Spearman used a process similar to this to assess IQ tests and discovered that there was seemingly one underlying factor that underpinned test performance. This was labeled the single general factor, g, and if there’s anything in science that represents what your everyday person would think of as intelligence, it’s g.
It would be wrong to say that g = all possible intelligence, as intelligence can manifest in so many ways. It’s more a general “core” of intellectual ability. It’s viewed as something like the foundations and frame of a house. You can add extensions and furniture, but if the underlying structure isn’t strong enough it’ll be futile. Similarly, you can learn all the big words and memory tricks you like, but if your g isn’t up to scratch you won’t be able to do much with them.
Research suggests there might be a part of the brain that is responsible for g. Chapter 2 discussed short-term memory in detail and alluded to the term “working memory.” This refers to the actual processing and manipulation, the “using” of the information in short-term memory. In the early 2000s, Professor Klaus Oberauer and his colleagues ran a series of tests and found that a subject’s performance on working-memory tests corresponded strongly with tests to determine his or her g, indicating that a person’s working-memory capacity is a major factor in overall intelligence.2 Ultimately, if you score high on a working-memory task, you’re very likely to score high on a range of IQ tests. It makes logical sense; intelligence involves obtaining, retaining and using information as efficiently as possible, and IQ tests are designed to measure this. But such processes are basically what the working memory is for.
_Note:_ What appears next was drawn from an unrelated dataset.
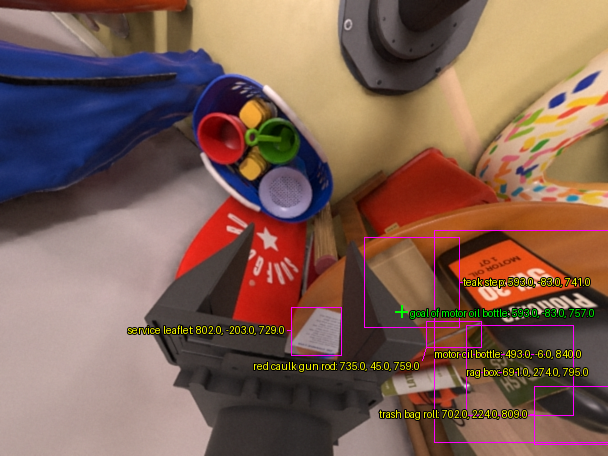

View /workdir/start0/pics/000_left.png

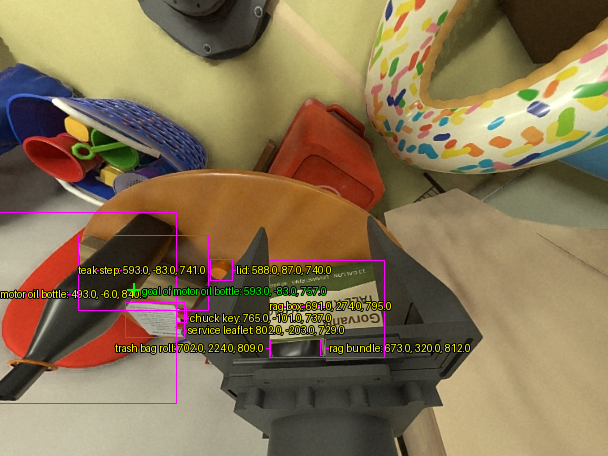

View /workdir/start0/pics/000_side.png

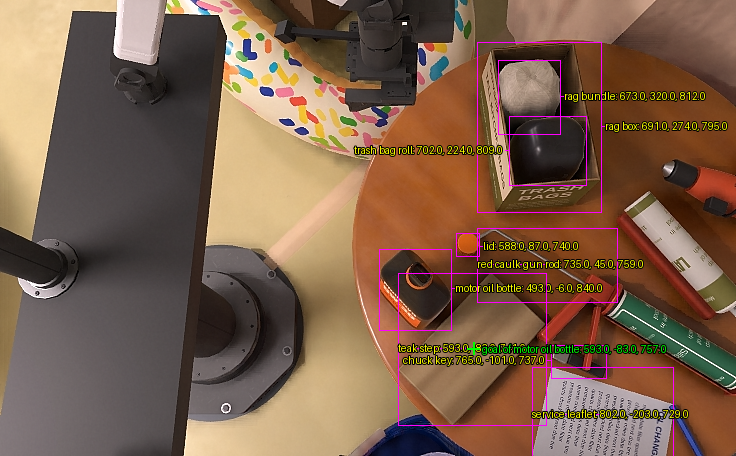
Scanning studies and investigations of people with brain injuries provide compelling evidence for a pivotal role of the prefrontal cortex in processing both g and working memory, with those afflicted with frontal-lobe injury demonstrating a wide range of unusual memory problems, typically traced back to a deficit in working memory, thus further implying a large overlap between the two things. This prefrontal cortex is right behind the forehead, the beginning of the frontal lobe that is regularly implicated in higher “executive” functions such as thinking, attention and consciousness.
But working memory and g are not the whole story. Working-memory processes mostly work with verbal information, supported by words and terms we could speak aloud, like an internal monologue. Intelligence, on the other hand, is applicable to all types of information (visual, spatial, numerical . . .), prompting researchers to look beyond g when trying to define and explain intelligence.
Raymond Cattell (a former student of Charles Spearman) and his student John Horn devised newer methods of factor analysis and identified two types of intelligence in studies spanning the 1940s to 1960s; fluid intelligence and crystallized intelligence.